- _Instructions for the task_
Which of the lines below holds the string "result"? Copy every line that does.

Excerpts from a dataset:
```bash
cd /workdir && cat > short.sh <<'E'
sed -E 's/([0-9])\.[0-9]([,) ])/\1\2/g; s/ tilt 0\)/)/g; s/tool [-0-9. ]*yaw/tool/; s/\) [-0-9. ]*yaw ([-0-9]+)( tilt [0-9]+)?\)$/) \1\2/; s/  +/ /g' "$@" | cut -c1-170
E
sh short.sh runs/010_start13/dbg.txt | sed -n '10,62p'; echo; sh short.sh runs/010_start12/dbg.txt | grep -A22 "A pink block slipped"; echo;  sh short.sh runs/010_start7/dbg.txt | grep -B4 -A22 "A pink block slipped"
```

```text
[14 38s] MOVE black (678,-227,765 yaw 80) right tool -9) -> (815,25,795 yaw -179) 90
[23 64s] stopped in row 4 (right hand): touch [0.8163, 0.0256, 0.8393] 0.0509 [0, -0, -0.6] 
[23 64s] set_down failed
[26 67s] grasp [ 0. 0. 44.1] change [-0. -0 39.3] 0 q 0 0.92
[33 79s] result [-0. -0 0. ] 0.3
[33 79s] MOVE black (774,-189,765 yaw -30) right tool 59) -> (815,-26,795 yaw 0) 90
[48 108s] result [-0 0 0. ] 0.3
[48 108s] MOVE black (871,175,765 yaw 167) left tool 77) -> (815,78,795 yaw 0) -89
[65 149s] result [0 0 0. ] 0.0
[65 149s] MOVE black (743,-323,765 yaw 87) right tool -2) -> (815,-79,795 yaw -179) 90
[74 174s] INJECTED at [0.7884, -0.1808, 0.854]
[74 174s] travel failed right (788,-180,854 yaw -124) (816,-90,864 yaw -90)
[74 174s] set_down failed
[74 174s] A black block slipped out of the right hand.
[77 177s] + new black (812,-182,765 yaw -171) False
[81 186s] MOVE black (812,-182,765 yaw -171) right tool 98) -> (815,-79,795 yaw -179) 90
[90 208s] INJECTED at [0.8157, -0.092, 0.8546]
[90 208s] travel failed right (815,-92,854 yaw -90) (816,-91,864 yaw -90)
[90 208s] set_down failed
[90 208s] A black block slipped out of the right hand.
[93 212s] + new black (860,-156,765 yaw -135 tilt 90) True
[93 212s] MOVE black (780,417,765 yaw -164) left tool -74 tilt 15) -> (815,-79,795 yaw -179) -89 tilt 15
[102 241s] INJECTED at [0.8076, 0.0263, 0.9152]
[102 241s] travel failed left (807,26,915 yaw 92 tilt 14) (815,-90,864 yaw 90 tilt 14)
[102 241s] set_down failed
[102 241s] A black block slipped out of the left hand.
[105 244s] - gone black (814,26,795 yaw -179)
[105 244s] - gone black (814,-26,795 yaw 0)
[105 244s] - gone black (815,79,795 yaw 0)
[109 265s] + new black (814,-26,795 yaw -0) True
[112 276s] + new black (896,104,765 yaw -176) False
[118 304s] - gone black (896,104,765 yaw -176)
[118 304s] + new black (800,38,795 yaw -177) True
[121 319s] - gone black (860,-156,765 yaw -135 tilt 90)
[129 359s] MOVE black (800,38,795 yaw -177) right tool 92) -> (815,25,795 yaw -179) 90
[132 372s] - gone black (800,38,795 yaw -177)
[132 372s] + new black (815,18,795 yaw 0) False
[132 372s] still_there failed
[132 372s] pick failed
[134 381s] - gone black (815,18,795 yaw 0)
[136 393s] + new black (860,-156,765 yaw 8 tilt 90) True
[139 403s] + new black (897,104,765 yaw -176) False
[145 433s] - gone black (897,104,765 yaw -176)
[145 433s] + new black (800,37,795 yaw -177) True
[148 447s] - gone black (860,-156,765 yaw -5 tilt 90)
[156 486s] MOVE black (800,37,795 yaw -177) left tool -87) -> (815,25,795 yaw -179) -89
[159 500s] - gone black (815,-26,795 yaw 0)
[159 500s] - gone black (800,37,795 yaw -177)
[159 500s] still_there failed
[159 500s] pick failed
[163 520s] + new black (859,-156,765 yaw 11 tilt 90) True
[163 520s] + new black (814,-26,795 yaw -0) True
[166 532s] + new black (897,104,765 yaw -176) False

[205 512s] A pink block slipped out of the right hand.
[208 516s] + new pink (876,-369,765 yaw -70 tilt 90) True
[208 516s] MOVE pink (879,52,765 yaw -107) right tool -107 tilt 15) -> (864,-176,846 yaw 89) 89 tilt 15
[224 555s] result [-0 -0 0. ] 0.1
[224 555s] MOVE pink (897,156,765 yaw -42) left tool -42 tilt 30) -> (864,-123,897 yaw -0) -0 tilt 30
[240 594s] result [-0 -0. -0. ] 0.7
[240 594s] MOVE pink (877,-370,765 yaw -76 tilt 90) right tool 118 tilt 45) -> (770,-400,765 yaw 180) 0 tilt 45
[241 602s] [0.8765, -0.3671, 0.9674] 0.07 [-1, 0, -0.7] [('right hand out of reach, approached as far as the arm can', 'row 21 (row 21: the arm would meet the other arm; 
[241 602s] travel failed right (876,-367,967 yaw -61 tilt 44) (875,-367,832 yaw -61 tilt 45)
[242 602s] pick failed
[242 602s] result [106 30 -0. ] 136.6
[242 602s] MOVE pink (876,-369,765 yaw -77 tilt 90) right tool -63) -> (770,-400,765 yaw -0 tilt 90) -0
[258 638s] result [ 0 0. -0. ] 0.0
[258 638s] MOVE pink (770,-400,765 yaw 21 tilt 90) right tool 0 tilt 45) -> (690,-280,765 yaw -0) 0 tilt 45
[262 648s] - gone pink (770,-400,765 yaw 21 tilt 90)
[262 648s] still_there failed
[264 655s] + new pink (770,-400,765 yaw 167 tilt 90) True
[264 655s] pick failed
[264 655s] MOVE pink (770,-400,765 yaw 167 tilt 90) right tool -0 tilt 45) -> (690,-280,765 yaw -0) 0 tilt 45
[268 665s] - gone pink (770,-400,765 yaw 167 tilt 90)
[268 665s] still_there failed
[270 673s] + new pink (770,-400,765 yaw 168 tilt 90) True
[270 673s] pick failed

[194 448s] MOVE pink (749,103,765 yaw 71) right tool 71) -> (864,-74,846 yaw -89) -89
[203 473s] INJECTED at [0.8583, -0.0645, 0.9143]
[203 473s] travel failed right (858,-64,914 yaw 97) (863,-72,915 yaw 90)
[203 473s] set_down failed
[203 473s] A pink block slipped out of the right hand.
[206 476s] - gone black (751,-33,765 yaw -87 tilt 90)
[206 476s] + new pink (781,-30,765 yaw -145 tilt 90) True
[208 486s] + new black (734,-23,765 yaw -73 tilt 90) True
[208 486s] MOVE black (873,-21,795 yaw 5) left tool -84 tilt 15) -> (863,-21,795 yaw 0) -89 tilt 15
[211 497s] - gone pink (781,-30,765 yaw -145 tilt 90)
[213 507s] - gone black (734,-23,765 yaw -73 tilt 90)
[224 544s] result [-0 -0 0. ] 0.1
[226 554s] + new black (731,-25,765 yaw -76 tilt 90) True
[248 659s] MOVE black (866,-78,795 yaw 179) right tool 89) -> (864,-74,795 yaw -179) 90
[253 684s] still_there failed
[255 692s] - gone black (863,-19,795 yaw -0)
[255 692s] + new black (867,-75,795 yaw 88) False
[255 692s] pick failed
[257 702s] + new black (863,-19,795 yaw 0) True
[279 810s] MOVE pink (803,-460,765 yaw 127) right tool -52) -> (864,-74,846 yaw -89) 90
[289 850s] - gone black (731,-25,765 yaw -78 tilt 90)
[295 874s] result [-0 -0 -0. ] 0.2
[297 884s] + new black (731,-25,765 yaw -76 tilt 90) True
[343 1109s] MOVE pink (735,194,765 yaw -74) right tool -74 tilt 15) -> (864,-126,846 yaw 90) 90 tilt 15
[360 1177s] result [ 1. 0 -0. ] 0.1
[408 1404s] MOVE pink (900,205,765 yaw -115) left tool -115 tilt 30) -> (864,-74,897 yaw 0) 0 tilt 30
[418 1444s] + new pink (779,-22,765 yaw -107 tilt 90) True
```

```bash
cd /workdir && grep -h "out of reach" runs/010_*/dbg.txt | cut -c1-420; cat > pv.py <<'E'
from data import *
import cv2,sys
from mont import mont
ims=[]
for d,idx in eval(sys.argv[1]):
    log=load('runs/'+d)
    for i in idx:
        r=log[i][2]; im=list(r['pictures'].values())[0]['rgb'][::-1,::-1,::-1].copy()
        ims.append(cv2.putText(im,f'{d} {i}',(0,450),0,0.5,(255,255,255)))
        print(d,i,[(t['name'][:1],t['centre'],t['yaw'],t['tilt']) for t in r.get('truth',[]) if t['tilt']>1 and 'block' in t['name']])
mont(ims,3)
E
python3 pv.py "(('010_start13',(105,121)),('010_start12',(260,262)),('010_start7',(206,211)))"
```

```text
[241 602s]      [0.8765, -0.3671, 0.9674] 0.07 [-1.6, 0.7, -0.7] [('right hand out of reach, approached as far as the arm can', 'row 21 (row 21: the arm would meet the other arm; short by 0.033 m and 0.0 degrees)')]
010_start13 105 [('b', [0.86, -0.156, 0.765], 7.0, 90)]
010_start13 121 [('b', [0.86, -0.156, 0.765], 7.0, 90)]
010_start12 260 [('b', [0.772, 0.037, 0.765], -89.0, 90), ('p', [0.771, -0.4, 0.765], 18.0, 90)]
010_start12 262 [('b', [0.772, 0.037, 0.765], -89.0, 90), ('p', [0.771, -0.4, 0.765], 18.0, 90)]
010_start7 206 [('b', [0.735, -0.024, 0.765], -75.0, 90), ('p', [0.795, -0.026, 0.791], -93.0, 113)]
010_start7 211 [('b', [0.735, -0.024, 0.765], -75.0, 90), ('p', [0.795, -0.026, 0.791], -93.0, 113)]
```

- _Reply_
[33 79s] result [-0. -0 0. ] 0.3
[48 108s] result [-0 0 0. ] 0.3
[65 149s] result [0 0 0. ] 0.0
[224 555s] result [-0 -0 0. ] 0.1
[240 594s] result [-0 -0. -0. ] 0.7
[242 602s] result [106 30 -0. ] 136.6
[258 638s] result [ 0 0. -0. ] 0.0
[224 544s] result [-0 -0 0. ] 0.1
[295 874s] result [-0 -0 -0. ] 0.2
[360 1177s] result [ 1. 0 -0. ] 0.1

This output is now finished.